Now this is the New Brunswick Telegraph-Journal, not the Times, but the distortion is still sickening. Particularly sickening to me, because the only reason I’m aware of the distortion is because I have training in the issue at hand; since I don’t have training in 99% of the issues that come up in the media, the 1% of stories where I can identify the distortion serves as a marker for the other 99%.
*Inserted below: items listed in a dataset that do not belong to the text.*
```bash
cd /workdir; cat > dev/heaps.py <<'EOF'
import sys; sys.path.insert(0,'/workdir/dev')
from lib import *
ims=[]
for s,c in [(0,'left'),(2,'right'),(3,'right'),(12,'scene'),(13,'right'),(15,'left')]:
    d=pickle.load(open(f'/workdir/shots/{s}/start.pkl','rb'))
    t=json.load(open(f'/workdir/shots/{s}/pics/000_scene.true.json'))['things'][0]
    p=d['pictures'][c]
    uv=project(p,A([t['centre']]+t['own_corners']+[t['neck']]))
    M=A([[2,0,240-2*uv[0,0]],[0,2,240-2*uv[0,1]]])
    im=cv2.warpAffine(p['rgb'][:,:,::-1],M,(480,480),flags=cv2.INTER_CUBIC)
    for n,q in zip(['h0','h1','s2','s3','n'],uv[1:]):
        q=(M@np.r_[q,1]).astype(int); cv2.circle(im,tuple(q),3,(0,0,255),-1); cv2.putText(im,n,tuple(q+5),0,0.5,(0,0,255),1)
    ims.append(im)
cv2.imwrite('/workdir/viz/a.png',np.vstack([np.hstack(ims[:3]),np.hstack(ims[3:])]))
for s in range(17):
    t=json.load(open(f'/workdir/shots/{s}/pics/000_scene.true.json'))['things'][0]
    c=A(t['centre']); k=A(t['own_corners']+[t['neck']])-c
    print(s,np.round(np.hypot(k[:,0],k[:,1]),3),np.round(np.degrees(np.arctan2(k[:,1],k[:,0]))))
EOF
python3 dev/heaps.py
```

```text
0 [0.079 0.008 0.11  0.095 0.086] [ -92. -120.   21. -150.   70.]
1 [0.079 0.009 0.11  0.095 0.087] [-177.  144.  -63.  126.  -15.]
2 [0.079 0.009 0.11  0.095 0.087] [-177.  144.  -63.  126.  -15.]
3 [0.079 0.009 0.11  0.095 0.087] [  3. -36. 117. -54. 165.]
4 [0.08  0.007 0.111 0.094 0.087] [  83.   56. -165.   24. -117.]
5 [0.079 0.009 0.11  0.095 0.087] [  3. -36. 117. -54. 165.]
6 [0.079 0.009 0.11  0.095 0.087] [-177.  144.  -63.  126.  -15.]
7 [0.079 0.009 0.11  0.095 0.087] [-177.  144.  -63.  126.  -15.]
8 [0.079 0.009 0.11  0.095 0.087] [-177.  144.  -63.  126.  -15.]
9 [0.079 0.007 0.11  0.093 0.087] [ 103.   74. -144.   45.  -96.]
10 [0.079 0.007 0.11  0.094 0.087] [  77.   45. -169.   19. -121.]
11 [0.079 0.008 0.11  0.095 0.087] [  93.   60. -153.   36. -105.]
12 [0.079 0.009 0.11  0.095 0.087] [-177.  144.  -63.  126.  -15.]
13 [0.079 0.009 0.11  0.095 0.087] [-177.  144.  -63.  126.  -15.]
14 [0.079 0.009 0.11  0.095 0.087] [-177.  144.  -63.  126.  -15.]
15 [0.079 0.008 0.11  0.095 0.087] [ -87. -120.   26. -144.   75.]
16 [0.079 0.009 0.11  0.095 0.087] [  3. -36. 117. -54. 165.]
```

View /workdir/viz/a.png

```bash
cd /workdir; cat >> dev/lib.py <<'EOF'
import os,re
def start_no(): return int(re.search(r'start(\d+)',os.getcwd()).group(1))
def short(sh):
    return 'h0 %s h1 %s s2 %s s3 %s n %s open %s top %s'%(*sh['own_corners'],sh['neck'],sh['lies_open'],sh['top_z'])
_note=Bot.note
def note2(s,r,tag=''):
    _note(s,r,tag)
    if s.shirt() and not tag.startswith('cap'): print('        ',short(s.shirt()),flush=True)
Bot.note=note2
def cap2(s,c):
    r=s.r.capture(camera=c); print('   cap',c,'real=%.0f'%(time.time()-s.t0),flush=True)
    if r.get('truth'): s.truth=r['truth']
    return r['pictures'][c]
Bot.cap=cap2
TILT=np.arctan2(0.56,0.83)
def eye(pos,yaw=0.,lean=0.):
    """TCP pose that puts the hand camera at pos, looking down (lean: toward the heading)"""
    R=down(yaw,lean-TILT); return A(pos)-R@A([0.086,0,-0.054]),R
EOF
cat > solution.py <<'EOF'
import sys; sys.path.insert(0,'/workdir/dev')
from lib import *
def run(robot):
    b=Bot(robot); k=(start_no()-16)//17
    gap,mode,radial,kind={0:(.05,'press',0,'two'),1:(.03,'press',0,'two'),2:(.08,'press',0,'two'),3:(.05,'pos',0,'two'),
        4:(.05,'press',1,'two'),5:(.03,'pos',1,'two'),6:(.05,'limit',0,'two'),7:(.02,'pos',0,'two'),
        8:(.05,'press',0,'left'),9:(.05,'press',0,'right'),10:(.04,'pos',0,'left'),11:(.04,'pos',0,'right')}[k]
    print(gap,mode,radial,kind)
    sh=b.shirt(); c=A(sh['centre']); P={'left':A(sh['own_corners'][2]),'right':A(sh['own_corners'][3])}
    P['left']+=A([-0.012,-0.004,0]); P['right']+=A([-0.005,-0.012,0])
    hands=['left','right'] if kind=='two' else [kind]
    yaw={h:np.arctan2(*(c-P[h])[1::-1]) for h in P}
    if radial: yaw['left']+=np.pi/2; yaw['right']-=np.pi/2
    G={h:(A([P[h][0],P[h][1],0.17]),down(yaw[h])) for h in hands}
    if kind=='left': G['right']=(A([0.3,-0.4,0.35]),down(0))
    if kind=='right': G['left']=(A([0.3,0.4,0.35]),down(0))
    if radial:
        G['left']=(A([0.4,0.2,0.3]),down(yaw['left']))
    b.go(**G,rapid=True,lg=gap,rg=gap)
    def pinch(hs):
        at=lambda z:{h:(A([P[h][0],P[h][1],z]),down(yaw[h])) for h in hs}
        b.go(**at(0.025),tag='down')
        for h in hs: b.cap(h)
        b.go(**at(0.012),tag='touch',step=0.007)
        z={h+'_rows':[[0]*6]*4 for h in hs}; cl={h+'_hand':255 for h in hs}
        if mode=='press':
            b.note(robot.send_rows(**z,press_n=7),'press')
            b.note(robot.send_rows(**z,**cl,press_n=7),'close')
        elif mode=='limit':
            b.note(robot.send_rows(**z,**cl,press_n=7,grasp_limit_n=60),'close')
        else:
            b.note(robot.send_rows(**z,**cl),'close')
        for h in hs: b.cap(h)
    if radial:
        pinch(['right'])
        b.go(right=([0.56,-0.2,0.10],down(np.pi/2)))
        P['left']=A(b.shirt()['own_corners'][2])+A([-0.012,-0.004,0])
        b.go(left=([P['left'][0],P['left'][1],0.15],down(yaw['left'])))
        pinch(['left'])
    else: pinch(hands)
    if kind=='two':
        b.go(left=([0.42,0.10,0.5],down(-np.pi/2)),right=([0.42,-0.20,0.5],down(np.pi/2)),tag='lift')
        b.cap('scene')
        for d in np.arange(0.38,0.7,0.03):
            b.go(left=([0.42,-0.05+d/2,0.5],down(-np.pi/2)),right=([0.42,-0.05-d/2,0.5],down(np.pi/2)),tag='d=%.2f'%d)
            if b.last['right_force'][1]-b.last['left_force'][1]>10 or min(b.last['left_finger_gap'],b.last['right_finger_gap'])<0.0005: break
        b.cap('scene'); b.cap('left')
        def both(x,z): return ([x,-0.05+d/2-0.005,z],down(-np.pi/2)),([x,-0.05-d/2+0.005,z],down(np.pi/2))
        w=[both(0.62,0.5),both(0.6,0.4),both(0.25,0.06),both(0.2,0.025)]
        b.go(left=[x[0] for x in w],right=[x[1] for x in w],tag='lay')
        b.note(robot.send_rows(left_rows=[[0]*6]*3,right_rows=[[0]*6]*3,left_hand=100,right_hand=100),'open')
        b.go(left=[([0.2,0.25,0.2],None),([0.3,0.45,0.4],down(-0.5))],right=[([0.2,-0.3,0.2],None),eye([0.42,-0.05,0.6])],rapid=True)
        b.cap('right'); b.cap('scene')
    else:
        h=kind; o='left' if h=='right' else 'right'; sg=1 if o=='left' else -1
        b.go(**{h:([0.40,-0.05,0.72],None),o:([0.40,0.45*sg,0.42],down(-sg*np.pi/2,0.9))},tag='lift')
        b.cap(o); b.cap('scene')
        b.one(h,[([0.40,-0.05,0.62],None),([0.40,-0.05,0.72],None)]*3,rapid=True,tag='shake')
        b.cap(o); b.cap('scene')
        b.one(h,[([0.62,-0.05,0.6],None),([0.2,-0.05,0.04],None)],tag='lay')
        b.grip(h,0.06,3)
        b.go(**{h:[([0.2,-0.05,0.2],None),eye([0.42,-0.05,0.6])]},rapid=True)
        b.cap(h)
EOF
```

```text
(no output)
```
So I go about trying to distill the truth from the facts by evaluating for credibility, and there is a friction zone effect here. Organizations or people who broadcast their agenda too quietly are not heard, and those that jump up and down and scream and shout are probably incapable of producing rational conclusions, as their agendas assume an unassailable stature–the hallmark of dogmatism. The paradigmatic example of this is PETA, so even if they’re correct–and the boy who cried wolf was eaten by a wolf–I can’t credit their arguments. What about Al Gore? The movie takes pains to convince us that climate change is *really* his passion, that one of his old professors sparked his interest decades ago. But then what’s up with the segment on his son, who almost died in a car crash, and all the shit about the oh so wonderful farm where he grew up? I went into the film with the assumption that Al Gore was done with politics, because he said he was done with politics, and I found myself wondering what on earth was going on with these interludes. If they wanted to break up the slide show, they could have found ways to do it that don’t pedestalize Mr. Gore. Now all I hear about is Gore 2008. And in retrospect, the film feels more and more like campaign speech. Blech.
So everyone has an agenda, and the problem is compounded by americans consuming entirely american media, liberals consuming liberal media, religious zealots consuming religious zealot media. Not too surprising that we’re becoming more polarized.
So, I ask again, what is the lay observer to make of this? I try to expose myself to competing viewpoints. KCRW’s Left, Right & Center is a show that at least makes an attempt at this, I would be interested if any of you know of other media that adopts a point-counterpoint format. Otherwise, read the San Francisco Examiner AND The Washington Times (you can cheat by isolating their Op-Ed pages), have a look at some international news outlets, surf the enemy.
This strategy at least makes me feel less like a victim, but the bottom line is that unless you saw it yourself, you can never really know. I can investigate the source data for one domain (medicine), because that’s my job, but for everything else I’m at the mercy of the media and the choir-preaching maze of factgendas that more often than not leave me concluding that the truth is not inconvenient, it’s unobtainable.
*Fuhrer M. Blood 2005 Sep 15;106(6):2102-4.